Но Уильям не слушает. Он смотрит через мое плечо.
— Ноно! — кричит он. — Здесь Эмилия! Ты купил мне булочку?
Мой отец, без перчаток, держит в руке три булочки. Он улыбается неловко и умоляюще. Его лицо смягчается, щеки покрываются глубокими морщинами. Он кажется совсем старым.
— Привет, детка, — говорит он.
— Привет.
Прежде чем я успеваю спросить, что он здесь делает, отец сообщает:
— Мы с Уильямом собирались вместе сниматься в кино, помнишь? Джек сказал, что я могу позвонить Каролине.
— Каролина разрешила тебе привести Уильяма сюда?
— Да.
— Правда?
Отец склоняет голову набок и слегка хмурится, как бы спрашивая, за кого я его принимаю. Неужели я действительно думаю, что он врет? Потом он вручает булочки Уильяму и Соне, а третью разламывает пополам и протягивает мне большую половину.
— Держи.
Я беру булочку. Она мягкая и горячая, горчица щиплет язык. Я проголодалась. Это самая вкусная булочка на свете.

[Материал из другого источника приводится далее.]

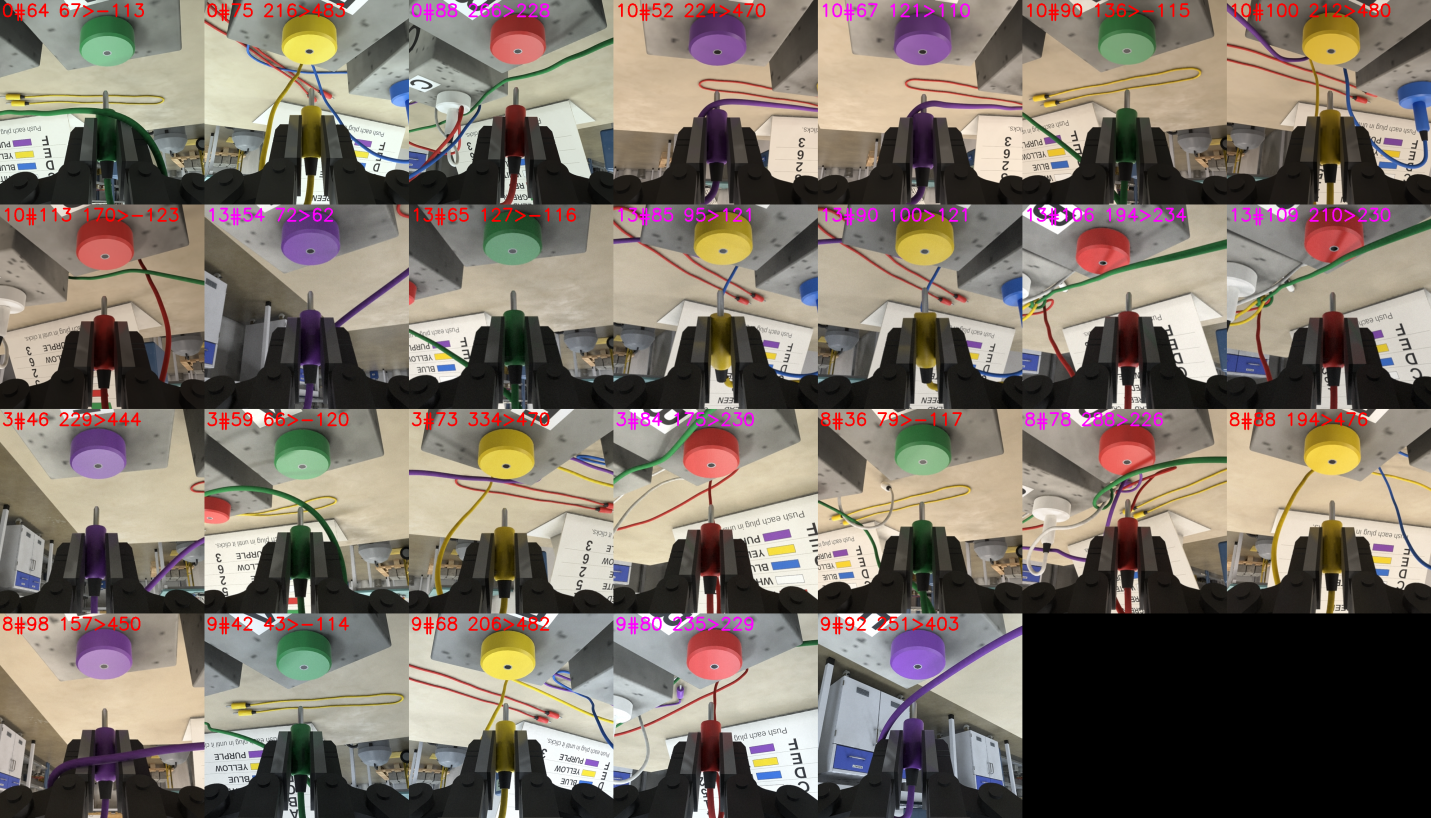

— Спасибо, — отвечаю я с набитым ртом.
— У тебя губы в горчице. — Он протягивает мне салфетку.
— Те, кто еще не подписал пропуска, — встречаемся в зоопарке, у бассейна с пингвинами, — кричит кто-то в микрофон. — Статисты с подписанными пропусками, пожалуйста, проходите к бассейну с кайманом.

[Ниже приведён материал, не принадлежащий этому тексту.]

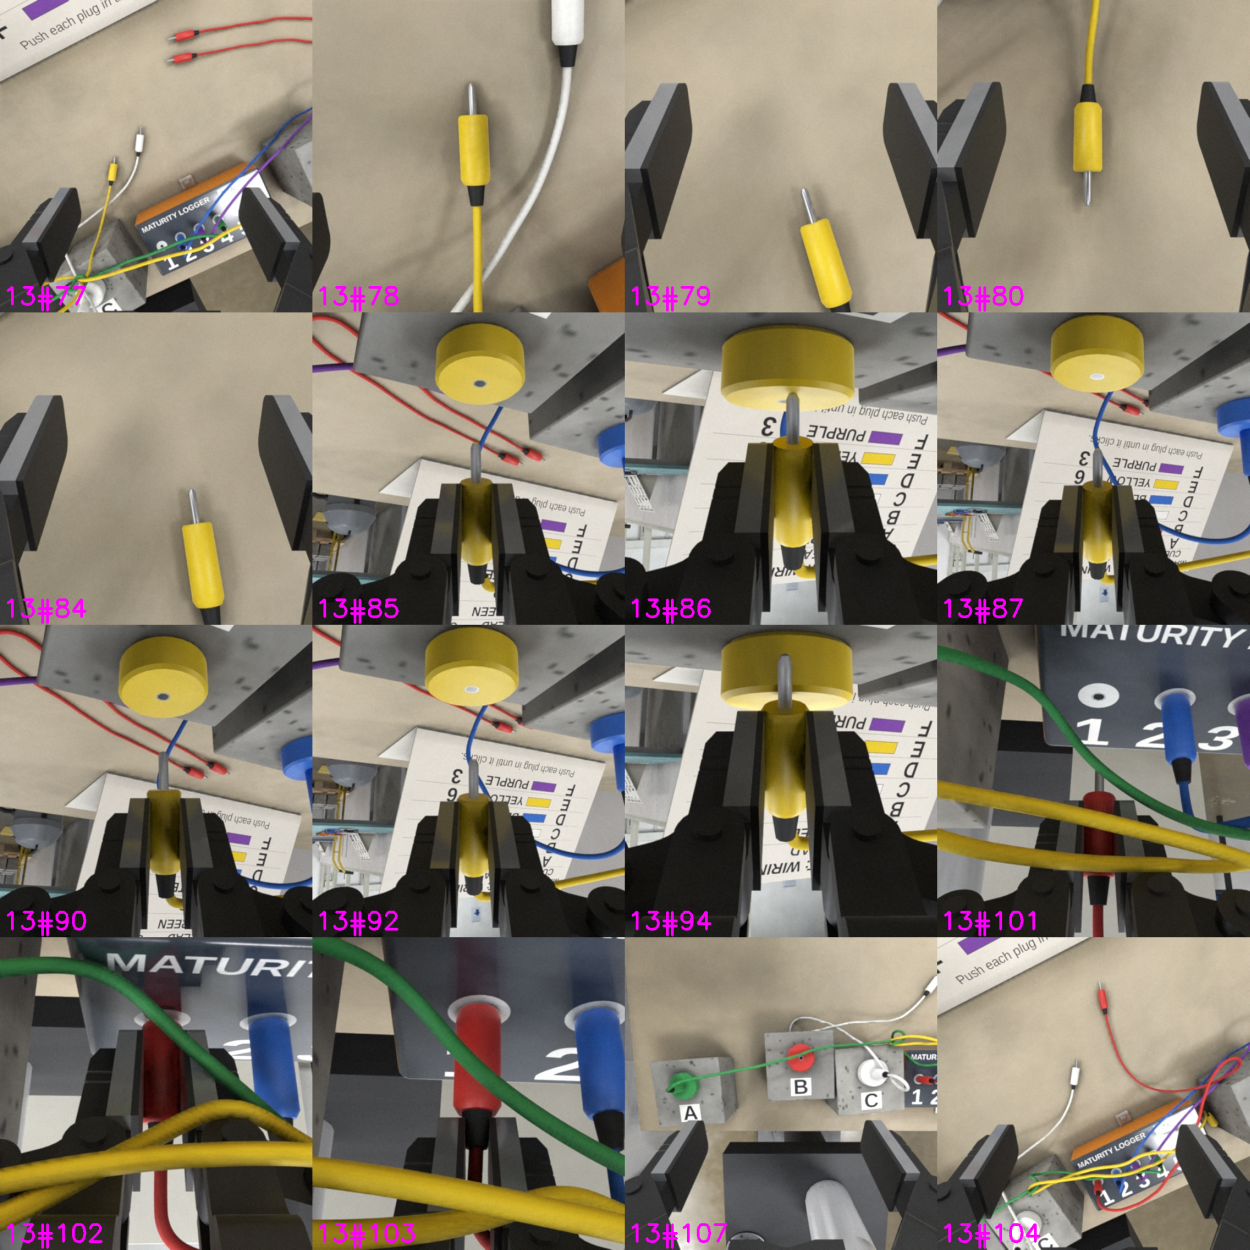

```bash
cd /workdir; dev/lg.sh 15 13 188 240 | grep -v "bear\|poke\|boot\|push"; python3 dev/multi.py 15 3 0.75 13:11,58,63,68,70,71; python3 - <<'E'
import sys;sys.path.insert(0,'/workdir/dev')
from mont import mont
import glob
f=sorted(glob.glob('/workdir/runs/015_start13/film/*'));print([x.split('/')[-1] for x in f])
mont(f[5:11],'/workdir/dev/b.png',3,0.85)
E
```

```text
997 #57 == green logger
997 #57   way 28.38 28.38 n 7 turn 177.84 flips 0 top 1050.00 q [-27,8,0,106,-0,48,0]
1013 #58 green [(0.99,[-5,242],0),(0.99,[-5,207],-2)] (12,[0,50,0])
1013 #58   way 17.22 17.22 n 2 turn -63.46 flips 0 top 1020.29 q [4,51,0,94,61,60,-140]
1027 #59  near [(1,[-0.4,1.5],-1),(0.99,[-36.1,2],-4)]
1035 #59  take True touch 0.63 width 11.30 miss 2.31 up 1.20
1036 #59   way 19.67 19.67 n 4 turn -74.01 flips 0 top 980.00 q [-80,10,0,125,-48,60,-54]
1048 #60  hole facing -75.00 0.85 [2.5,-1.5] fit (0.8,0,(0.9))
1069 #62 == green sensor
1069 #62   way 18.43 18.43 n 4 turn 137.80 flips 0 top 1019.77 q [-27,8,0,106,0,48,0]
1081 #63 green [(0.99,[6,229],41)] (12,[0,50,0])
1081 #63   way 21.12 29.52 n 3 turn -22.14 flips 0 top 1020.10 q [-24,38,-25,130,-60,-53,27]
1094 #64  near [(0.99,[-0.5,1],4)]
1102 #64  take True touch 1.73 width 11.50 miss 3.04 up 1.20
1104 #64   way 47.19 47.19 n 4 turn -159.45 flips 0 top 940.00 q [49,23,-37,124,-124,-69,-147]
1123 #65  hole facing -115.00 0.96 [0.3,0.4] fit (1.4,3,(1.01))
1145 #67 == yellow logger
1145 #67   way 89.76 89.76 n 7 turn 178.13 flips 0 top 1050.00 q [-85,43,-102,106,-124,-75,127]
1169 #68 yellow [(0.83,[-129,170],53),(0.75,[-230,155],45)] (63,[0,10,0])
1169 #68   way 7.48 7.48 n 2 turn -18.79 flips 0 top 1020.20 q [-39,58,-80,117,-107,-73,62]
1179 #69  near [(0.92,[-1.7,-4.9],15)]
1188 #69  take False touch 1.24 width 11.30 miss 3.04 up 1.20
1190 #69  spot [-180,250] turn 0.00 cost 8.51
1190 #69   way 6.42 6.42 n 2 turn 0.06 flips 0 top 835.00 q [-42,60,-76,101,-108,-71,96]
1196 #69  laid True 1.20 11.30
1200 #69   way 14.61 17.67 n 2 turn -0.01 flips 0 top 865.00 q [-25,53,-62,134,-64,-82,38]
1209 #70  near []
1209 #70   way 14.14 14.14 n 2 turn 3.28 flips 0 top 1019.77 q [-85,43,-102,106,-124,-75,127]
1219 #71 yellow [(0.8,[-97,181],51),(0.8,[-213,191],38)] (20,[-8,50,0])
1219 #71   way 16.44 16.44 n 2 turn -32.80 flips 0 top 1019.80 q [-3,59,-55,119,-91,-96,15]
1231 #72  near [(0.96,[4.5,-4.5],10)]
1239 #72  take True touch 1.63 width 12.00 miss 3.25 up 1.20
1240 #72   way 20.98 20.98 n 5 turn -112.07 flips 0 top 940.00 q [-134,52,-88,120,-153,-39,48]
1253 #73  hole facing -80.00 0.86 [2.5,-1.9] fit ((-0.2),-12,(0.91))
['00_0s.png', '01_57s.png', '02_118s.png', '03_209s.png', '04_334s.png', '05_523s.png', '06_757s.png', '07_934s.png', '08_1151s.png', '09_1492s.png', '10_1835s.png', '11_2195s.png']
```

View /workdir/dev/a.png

— Идем! — восклицает Уильям и хватает моего отца за руку. — Идем!
Соня хмурится и смотрит на меня.
— Все нормально, Соня, — говорит отец. — Уверен, Каролина не будет возражать.
Она задумывается на мгновение, а потом, видимо, решает уступить — чего никогда не делала со мной. Мы следуем за Уильямом в Детский зоопарк, где вокруг бассейна с кайманом установлены камеры. Я, кажется, узнаю одного из молодых людей, которых мы видели в оранжерее, но все они в наушниках, деловито перегоняют толпу с места на место и похожи друг на друга точно близнецы, поэтому я не уверена.

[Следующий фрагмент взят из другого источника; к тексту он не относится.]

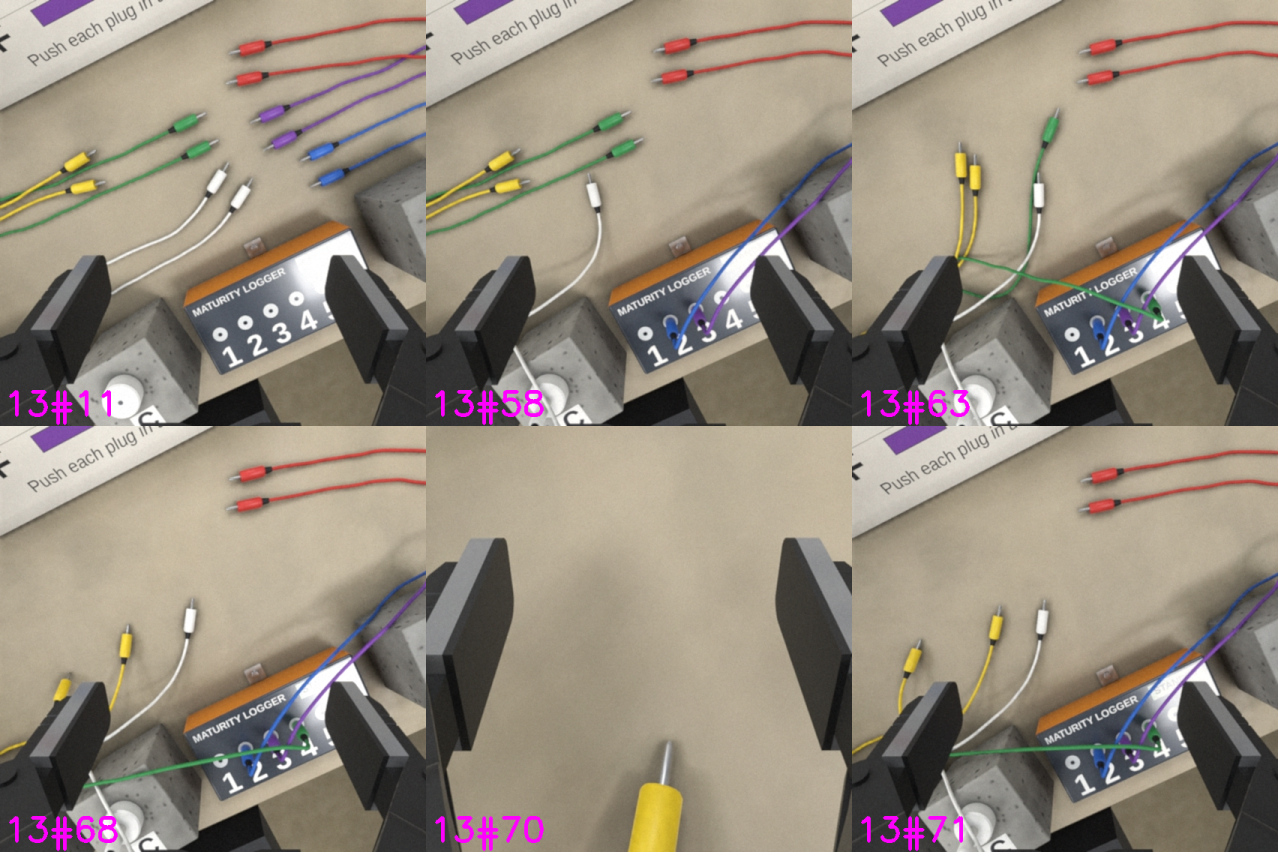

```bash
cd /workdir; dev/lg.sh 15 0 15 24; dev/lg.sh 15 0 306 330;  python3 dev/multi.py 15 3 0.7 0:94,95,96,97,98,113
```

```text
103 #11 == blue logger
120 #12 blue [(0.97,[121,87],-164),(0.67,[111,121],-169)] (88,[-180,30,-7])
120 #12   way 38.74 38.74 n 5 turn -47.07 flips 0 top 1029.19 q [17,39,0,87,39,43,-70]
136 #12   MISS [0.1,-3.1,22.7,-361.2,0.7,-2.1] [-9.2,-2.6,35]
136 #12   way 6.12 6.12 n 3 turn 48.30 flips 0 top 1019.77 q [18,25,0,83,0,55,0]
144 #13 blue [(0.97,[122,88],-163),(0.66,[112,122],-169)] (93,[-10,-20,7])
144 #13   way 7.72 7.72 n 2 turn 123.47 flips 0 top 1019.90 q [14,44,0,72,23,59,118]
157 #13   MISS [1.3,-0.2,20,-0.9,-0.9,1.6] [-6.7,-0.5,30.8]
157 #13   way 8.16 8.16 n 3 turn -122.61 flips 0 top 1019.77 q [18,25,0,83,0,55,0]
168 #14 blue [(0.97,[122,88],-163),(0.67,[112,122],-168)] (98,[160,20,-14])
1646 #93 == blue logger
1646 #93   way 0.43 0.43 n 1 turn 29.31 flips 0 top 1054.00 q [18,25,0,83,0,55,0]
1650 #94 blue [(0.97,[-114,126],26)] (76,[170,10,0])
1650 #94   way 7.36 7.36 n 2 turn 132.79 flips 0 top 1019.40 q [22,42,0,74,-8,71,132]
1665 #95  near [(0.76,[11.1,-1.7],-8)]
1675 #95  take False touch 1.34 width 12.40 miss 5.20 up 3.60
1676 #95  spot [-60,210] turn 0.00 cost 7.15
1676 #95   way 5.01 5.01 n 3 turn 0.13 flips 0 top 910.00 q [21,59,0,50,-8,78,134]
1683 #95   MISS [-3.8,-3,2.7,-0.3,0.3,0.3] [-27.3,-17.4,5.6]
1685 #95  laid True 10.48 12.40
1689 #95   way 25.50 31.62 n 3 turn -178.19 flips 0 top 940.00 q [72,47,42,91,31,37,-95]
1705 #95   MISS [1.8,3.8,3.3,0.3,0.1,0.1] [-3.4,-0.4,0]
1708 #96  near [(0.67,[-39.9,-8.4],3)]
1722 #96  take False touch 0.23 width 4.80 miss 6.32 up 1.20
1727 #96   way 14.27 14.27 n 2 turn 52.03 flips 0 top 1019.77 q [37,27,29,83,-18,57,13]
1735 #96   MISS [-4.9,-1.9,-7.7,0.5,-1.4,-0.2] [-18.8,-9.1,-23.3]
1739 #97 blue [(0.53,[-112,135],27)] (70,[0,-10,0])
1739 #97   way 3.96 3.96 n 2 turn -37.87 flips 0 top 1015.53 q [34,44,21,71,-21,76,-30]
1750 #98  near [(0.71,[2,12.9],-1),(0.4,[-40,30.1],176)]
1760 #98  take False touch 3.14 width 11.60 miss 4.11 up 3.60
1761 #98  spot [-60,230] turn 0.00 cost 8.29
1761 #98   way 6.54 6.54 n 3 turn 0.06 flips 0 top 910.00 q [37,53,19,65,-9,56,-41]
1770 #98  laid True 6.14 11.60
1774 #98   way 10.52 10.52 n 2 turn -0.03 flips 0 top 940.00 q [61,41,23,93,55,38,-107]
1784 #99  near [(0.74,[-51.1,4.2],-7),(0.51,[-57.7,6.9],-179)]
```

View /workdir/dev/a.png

— А где крокодилы? — спрашиваю я Уильяма.
— В этом зоопарке нет крокодилов, — объясняет он.
— Тебе не кажется, что это странно? Книга называется «Лила-крокодила», а не «Кайл-кайман». Или они собираются изменить название?
Он сердито качает головой.
— Они используют спецэффекты. Ты что, никогда не слышала про компьютерную графику?
В течение двух часов мы ходим туда-сюда перед бассейном с кайманом. Уильям безмерно раздражает окружающих, во всеуслышание описывая то, как нарисованная на компьютере Лила будет танцевать чечетку. Мы с Соней и моим отцом почти не разговариваем. Мы — просто воплощение типичных ньюйоркцев, которые отправились вечером с ребенком в зоопарк и теперь с равнодушными лицами проходят мимо клеток и вольеров.
Через два часа, впрочем, даже Уильям утомляется. Когда Соня предлагает отправиться домой, он охотно соглашается.
— Может, зайдем в «Хлеб насущный»? — спрашивает он.
Соня задумывается, потом кивает.
— Попроси клубничный кекс, — подсказываю я. — Может быть, они наконец внесли в меню клубничные кексы без лактозы.
— Не хотите ли пойти с нами? — приглашает Соня, хотя, конечно, надеется, что мы откажемся.
— Нет, спасибо, — отвечает отец. — Я лучше прогуляюсь пешком через мост.
Мы смотрим, как они в сумерках идут по дорожке. Когда оба скрываются из виду, я разворачиваюсь. По ту сторону парка находится моя квартира — квартира Джека. А между нами — обширное зелено-серое пространство, Рэмбл и сланец, газоны и лужайки, причудливые деревянные, каменные и железные мостики, хищные и певчие птицы, дятлы, утки и вездесущие голуби, сосновые питомники и фонарные столбы. Парк. Мой парк.